O presidente da CNEA, Martin Porro, afirmou que a falta de coordenação estratégica limitou o potencial do setor por décadas. Segundo ele, a Argentina já dispõe de infraestrutura, profissionais qualificados e projetos capazes de competir internacionalmente, mas precisa organizar esse potencial e transformá-lo em uma indústria de maior escala.
“Buscamos um círculo virtuoso, no qual a CNEA contribua com pesquisa, desenvolvimento e profissionais qualificados, enquanto as empresas investem e assumem riscos, sob supervisão estatal rigorosa e disciplina fiscal”, escreveu Porro em publicação na rede social X.
Atualmente, a Argentina possui três reatores nucleares em operação, responsáveis por aproximadamente 7% da geração de eletricidade do país. O primeiro reator comercial entrou em funcionamento em 1974. O país também desenvolvia o pequeno reator modular CAREM25, mas o projeto teve suas atividades interrompidas pelo atual governo. A exploração de urânio ocorreu desde a década de 1950, até o fechamento da última mina em 1997 por razões econômicas.
RETOMADA DA MINERAÇÃO DE URÂNIO
Paralelamente, o governo argentino voltou a defender a retomada da mineração de urânio no país.
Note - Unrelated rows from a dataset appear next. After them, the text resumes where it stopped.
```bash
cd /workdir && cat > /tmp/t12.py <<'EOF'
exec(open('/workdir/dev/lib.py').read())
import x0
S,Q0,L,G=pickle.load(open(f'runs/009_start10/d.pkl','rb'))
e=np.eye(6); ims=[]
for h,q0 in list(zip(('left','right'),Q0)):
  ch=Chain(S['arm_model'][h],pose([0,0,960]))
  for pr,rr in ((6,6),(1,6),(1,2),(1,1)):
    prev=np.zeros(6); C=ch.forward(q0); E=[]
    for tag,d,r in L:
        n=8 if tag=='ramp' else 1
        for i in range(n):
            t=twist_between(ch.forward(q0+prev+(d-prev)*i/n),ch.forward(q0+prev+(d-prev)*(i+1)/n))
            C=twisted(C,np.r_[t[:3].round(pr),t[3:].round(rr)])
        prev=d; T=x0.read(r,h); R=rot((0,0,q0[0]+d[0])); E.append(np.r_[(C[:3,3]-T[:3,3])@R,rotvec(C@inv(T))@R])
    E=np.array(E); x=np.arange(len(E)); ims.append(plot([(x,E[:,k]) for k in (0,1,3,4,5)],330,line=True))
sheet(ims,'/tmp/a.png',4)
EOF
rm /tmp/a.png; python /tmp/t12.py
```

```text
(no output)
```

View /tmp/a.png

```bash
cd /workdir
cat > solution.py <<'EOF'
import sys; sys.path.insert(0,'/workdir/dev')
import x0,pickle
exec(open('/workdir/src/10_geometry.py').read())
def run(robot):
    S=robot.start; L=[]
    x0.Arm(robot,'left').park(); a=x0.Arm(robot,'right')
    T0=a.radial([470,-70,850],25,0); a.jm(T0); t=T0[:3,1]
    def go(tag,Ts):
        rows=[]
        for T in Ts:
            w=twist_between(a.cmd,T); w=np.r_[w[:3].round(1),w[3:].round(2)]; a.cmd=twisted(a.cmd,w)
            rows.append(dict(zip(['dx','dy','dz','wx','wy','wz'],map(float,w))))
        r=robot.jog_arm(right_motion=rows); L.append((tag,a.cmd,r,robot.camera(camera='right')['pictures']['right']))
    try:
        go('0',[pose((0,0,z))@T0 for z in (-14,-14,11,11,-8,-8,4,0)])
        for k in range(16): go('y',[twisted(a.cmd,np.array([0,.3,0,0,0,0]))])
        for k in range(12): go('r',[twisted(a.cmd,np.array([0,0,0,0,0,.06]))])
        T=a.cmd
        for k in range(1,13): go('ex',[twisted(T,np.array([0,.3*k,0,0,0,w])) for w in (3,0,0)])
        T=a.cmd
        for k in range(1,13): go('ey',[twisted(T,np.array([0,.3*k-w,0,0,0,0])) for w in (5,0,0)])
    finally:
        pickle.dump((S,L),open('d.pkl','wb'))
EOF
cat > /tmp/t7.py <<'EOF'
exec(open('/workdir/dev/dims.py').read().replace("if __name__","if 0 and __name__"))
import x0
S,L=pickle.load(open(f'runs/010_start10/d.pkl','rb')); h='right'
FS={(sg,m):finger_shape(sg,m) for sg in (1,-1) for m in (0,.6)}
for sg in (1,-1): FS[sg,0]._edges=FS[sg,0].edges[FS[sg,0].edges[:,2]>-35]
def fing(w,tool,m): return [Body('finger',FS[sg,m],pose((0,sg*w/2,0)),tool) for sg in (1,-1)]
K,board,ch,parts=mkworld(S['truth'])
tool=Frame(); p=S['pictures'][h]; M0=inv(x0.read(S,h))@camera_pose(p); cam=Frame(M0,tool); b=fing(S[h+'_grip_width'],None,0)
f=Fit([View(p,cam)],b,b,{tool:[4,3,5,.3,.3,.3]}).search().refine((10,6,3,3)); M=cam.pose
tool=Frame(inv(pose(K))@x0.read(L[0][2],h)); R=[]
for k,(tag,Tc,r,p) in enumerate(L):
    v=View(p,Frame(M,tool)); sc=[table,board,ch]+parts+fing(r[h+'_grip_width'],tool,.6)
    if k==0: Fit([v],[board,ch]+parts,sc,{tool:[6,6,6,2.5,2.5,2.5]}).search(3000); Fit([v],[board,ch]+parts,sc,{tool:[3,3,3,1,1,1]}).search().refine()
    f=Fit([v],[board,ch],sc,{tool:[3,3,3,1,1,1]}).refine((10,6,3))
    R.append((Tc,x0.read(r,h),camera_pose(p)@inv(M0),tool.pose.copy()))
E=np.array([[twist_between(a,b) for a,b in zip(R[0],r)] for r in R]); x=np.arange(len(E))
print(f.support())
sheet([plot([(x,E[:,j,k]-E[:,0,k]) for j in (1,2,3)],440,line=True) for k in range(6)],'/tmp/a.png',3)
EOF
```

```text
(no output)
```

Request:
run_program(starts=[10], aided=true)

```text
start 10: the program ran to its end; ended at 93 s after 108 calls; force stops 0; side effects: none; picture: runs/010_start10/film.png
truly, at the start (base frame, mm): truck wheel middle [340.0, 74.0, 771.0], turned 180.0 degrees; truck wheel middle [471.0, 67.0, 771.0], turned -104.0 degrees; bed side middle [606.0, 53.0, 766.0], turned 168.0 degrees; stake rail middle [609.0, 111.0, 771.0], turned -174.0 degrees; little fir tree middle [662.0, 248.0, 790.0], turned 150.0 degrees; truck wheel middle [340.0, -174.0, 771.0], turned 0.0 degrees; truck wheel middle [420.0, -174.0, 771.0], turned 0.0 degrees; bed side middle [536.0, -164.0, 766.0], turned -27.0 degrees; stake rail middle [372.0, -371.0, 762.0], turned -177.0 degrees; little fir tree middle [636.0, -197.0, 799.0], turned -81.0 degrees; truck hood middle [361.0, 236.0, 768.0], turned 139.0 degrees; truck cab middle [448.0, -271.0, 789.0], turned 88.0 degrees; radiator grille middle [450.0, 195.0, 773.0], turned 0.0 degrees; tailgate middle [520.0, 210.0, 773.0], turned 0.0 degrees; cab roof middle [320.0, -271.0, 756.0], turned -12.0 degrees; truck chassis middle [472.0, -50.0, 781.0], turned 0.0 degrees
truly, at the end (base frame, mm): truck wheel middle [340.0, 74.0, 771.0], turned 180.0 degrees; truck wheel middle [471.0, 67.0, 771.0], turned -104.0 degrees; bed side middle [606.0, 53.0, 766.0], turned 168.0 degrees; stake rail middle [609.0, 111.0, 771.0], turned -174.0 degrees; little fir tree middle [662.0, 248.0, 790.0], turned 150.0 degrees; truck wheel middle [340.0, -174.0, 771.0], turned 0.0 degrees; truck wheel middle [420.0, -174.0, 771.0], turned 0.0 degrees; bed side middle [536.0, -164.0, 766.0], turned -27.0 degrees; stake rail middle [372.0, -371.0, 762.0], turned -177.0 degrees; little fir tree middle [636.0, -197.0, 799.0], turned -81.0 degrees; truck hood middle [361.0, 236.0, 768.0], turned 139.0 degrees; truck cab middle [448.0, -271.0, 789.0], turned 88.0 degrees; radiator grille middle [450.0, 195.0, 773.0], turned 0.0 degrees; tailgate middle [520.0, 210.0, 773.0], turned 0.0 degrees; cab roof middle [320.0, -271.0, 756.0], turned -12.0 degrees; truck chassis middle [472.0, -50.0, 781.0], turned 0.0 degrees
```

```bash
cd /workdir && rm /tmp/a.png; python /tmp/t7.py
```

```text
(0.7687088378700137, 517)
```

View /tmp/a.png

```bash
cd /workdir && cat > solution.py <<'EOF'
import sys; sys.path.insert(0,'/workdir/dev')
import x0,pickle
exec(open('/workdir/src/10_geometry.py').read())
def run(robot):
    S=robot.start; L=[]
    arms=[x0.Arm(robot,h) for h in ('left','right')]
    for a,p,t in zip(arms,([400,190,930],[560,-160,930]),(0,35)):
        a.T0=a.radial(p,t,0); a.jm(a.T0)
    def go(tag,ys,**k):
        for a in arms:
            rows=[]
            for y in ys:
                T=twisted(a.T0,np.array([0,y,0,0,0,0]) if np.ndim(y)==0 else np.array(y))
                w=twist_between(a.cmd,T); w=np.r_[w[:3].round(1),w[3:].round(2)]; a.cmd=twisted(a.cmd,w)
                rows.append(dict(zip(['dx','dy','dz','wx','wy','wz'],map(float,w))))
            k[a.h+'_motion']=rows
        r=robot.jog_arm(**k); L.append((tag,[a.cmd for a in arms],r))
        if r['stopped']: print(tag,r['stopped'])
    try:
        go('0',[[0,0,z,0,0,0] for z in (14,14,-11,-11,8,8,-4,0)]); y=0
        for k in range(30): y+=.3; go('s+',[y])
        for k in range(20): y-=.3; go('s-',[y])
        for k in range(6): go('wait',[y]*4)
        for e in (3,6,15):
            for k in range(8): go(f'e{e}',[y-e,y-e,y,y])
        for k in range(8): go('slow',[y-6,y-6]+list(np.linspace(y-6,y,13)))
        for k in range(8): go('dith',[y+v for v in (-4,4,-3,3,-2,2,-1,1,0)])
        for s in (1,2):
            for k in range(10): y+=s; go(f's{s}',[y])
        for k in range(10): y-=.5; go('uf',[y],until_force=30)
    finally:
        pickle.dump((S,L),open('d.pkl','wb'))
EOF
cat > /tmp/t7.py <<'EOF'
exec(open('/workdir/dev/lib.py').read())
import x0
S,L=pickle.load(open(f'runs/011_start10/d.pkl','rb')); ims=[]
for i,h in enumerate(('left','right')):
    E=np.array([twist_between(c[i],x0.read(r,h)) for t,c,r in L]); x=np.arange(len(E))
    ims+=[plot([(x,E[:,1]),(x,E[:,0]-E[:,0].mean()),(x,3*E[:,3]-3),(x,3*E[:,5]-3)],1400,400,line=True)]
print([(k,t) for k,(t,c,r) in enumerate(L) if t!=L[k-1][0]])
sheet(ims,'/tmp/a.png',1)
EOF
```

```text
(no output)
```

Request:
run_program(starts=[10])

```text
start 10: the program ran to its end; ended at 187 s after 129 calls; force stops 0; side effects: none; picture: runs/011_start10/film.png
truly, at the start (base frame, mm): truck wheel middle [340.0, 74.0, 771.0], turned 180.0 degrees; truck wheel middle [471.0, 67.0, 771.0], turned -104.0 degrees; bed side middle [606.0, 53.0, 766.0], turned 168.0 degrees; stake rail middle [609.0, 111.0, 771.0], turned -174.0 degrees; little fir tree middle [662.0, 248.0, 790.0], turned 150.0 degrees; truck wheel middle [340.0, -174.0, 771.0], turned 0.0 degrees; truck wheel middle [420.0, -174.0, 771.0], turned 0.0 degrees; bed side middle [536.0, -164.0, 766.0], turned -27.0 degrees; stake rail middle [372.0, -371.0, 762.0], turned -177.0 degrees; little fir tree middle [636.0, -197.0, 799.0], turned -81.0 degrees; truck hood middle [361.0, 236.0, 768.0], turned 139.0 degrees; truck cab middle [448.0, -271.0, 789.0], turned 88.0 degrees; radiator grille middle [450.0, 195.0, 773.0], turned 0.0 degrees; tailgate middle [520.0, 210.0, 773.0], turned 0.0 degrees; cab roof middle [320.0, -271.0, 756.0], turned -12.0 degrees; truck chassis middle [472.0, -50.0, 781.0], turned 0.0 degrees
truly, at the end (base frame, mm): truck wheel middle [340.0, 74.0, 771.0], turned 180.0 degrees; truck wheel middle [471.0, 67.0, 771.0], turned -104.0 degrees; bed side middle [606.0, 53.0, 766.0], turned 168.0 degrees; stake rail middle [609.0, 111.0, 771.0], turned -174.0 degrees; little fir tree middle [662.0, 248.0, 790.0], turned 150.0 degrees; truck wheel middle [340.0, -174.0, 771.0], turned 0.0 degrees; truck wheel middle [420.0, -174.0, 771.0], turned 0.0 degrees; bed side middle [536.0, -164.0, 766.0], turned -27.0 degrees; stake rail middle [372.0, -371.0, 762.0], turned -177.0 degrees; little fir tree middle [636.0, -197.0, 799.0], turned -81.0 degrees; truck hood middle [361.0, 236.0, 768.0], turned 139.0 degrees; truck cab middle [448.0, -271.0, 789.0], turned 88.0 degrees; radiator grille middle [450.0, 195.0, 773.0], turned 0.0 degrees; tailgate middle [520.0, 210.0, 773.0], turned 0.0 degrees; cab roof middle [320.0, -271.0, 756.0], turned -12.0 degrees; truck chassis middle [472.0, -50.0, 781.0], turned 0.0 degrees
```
Em publicação realizada uma semana antes da divulgação das novas diretrizes, Federico Ramos Napoli classificou a reativação da atividade como uma prioridade da atual administração.
A Argentina deixou de produzir urânio em 1997, quando foram encerradas as operações do Complexo Mineiro Industrial San Rafael, na região de Sierra Pintada, província de Mendoza. Desde então, todo o combustível utilizado nas usinas nucleares argentinas tem sido importado.
Segundo Napoli, o cenário internacional mudou significativamente desde os anos 1990, impulsionado pela expansão da energia nuclear em diversos países. Para ele, a Argentina possui condições de voltar a ser autossuficiente na produção de urânio e até se tornar exportadora.
O secretário destacou que os trabalhos de remediação ambiental em Sierra Pintada avançam desde o início do ano. O local abriga a maior reserva conhecida de urânio do país e, segundo o governo, apenas cerca de 20% de seus recursos foram explorados durante todo o período de operação.